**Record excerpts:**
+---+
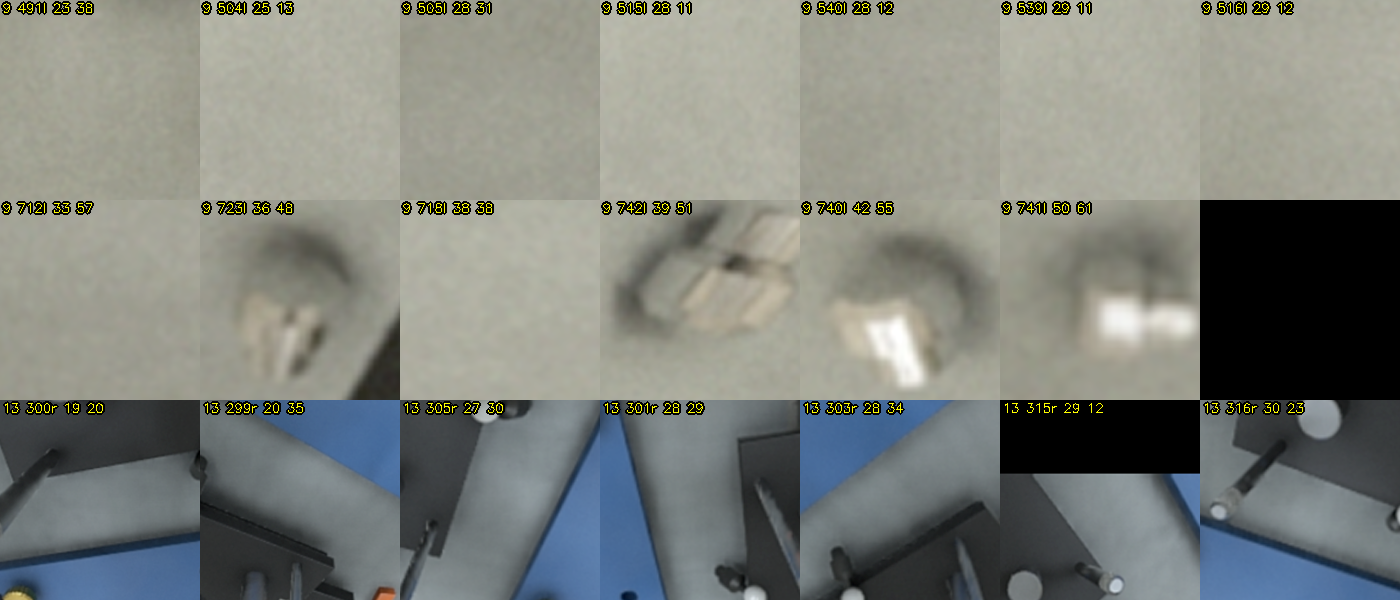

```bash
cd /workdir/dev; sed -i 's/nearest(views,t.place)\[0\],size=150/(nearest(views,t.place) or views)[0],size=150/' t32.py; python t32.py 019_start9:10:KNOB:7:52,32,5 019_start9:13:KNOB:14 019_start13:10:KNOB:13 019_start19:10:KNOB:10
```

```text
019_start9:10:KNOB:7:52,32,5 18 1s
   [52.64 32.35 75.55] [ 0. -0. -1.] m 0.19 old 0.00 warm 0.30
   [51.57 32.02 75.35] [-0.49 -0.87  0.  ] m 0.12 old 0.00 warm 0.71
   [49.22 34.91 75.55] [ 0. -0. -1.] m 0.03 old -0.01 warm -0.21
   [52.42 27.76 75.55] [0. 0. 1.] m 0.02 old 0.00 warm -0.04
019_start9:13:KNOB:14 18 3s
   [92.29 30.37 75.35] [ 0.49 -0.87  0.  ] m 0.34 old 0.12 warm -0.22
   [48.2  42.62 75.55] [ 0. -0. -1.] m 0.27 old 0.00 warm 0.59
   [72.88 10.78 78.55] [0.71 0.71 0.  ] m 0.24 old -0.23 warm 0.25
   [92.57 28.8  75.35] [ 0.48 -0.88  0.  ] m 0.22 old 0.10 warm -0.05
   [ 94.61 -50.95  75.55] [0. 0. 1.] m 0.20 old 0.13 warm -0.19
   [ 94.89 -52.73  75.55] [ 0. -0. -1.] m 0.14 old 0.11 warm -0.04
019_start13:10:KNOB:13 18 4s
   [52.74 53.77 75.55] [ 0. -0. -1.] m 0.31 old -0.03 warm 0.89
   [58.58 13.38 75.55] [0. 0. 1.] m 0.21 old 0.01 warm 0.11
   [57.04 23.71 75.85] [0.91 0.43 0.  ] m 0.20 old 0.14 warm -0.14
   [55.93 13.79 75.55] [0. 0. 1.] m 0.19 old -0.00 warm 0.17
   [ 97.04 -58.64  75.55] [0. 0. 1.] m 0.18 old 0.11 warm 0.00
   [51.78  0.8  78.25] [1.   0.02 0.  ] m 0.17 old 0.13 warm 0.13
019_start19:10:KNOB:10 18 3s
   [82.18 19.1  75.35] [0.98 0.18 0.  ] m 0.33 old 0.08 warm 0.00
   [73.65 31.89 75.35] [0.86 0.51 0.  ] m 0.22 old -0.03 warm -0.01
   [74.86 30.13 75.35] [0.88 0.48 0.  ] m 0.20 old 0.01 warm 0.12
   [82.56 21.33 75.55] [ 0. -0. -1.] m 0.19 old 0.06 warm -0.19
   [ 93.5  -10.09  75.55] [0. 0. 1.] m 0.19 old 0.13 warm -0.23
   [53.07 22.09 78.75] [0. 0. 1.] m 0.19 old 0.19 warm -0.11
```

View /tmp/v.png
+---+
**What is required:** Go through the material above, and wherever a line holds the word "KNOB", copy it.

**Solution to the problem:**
cd /workdir/dev; sed -i 's/nearest(views,t.place)\[0\],size=150/(nearest(views,t.place) or views)[0],size=150/' t32.py; python t32.py 019_start9:10:KNOB:7:52,32,5 019_start9:13:KNOB:14 019_start13:10:KNOB:13 019_start19:10:KNOB:10
019_start9:10:KNOB:7:52,32,5 18 1s
019_start9:13:KNOB:14 18 3s
019_start13:10:KNOB:13 18 4s
019_start19:10:KNOB:10 18 3s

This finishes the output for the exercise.